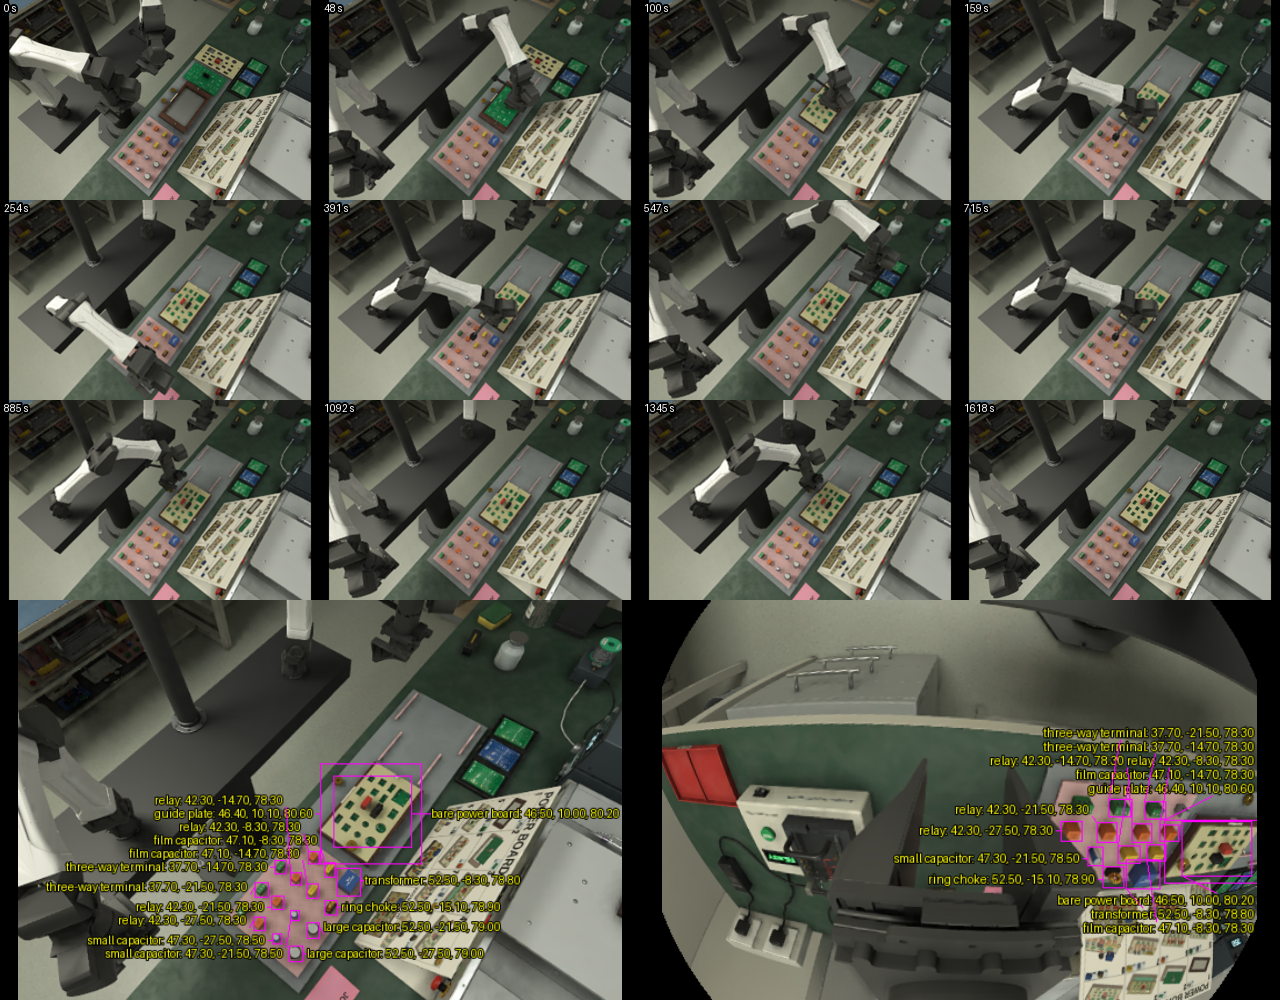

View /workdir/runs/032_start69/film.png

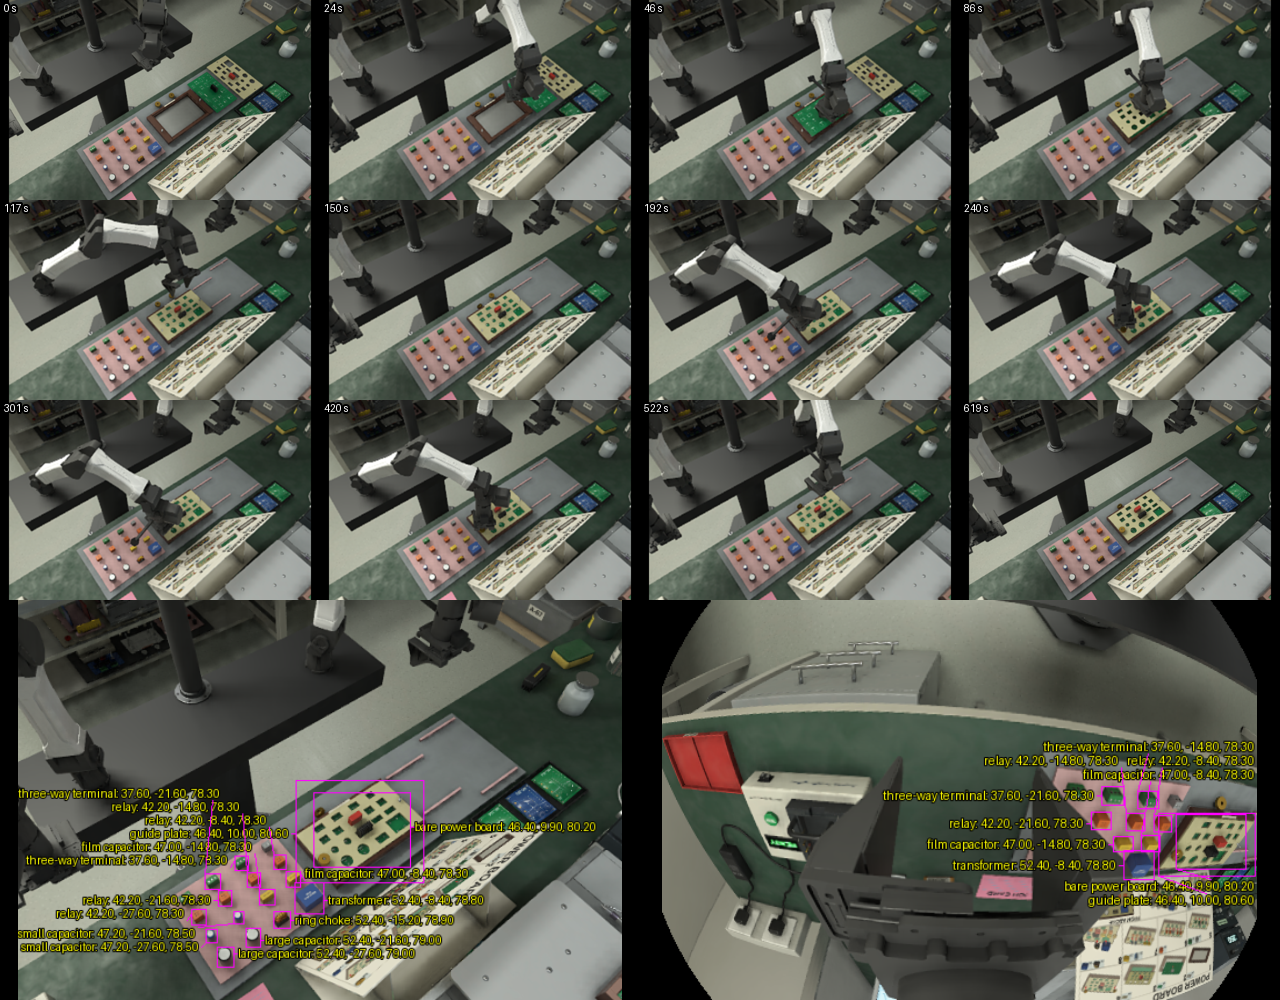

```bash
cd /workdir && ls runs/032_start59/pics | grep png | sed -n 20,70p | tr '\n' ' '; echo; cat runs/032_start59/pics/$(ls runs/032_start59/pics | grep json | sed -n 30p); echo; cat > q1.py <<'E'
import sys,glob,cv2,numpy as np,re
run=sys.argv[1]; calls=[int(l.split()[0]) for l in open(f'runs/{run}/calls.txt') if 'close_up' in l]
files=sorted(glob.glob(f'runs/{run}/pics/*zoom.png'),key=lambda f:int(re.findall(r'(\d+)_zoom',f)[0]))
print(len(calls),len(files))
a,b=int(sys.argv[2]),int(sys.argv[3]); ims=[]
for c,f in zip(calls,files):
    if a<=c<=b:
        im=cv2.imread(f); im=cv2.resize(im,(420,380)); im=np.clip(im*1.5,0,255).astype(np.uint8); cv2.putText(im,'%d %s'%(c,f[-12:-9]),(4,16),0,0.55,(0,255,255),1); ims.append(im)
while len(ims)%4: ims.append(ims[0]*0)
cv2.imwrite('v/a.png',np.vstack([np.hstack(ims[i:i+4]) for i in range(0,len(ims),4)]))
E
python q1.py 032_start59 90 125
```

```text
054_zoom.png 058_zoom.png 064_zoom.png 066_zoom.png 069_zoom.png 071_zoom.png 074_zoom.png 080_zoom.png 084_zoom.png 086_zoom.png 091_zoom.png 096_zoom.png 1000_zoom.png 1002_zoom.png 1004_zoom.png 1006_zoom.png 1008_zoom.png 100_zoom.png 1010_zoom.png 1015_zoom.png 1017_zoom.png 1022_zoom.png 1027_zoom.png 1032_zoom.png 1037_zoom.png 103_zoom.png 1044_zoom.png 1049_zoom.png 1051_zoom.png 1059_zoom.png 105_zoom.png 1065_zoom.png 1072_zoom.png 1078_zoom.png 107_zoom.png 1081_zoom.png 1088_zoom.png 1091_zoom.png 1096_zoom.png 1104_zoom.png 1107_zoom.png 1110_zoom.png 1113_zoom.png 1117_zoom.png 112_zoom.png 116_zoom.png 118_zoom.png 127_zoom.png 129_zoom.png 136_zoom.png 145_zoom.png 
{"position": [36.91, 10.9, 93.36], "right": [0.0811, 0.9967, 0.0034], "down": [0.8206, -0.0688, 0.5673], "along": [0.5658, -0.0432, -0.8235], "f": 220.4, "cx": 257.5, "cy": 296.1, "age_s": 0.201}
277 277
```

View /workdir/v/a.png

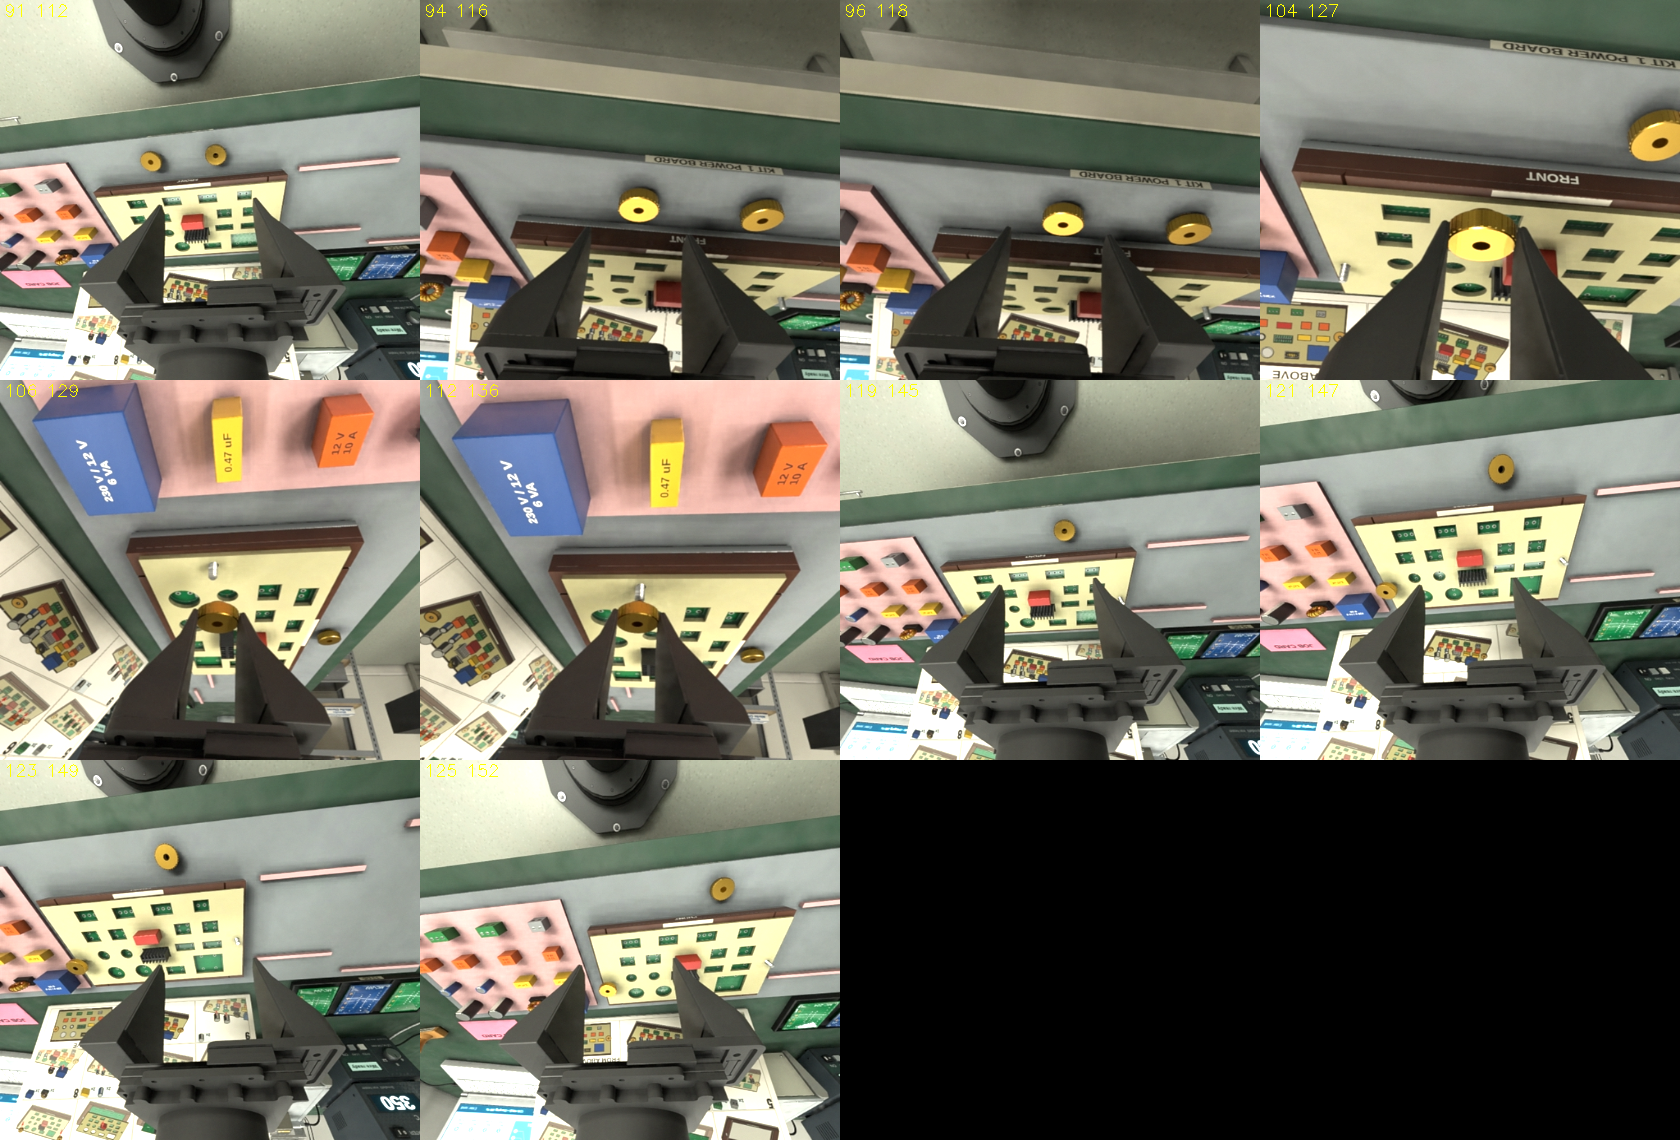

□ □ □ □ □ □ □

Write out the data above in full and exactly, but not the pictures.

View /workdir/runs/032_start69/film.png


```bash
cd /workdir && ls runs/032_start59/pics | grep png | sed -n 20,70p | tr '\n' ' '; echo; cat runs/032_start59/pics/$(ls runs/032_start59/pics | grep json | sed -n 30p); echo; cat > q1.py <<'E'
import sys,glob,cv2,numpy as np,re
run=sys.argv[1]; calls=[int(l.split()[0]) for l in open(f'runs/{run}/calls.txt') if 'close_up' in l]
files=sorted(glob.glob(f'runs/{run}/pics/*zoom.png'),key=lambda f:int(re.findall(r'(\d+)_zoom',f)[0]))
print(len(calls),len(files))
a,b=int(sys.argv[2]),int(sys.argv[3]); ims=[]
for c,f in zip(calls,files):
    if a<=c<=b:
        im=cv2.imread(f); im=cv2.resize(im,(420,380)); im=np.clip(im*1.5,0,255).astype(np.uint8); cv2.putText(im,'%d %s'%(c,f[-12:-9]),(4,16),0,0.55,(0,255,255),1); ims.append(im)
while len(ims)%4: ims.append(ims[0]*0)
cv2.imwrite('v/a.png',np.vstack([np.hstack(ims[i:i+4]) for i in range(0,len(ims),4)]))
E
python q1.py 032_start59 90 125
```

```text
054_zoom.png 058_zoom.png 064_zoom.png 066_zoom.png 069_zoom.png 071_zoom.png 074_zoom.png 080_zoom.png 084_zoom.png 086_zoom.png 091_zoom.png 096_zoom.png 1000_zoom.png 1002_zoom.png 1004_zoom.png 1006_zoom.png 1008_zoom.png 100_zoom.png 1010_zoom.png 1015_zoom.png 1017_zoom.png 1022_zoom.png 1027_zoom.png 1032_zoom.png 1037_zoom.png 103_zoom.png 1044_zoom.png 1049_zoom.png 1051_zoom.png 1059_zoom.png 105_zoom.png 1065_zoom.png 1072_zoom.png 1078_zoom.png 107_zoom.png 1081_zoom.png 1088_zoom.png 1091_zoom.png 1096_zoom.png 1104_zoom.png 1107_zoom.png 1110_zoom.png 1113_zoom.png 1117_zoom.png 112_zoom.png 116_zoom.png 118_zoom.png 127_zoom.png 129_zoom.png 136_zoom.png 145_zoom.png 
{"position": [36.91, 10.9, 93.36], "right": [0.0811, 0.9967, 0.0034], "down": [0.8206, -0.0688, 0.5673], "along": [0.5658, -0.0432, -0.8235], "f": 220.4, "cx": 257.5, "cy": 296.1, "age_s": 0.201}
277 277
```

View /workdir/v/a.png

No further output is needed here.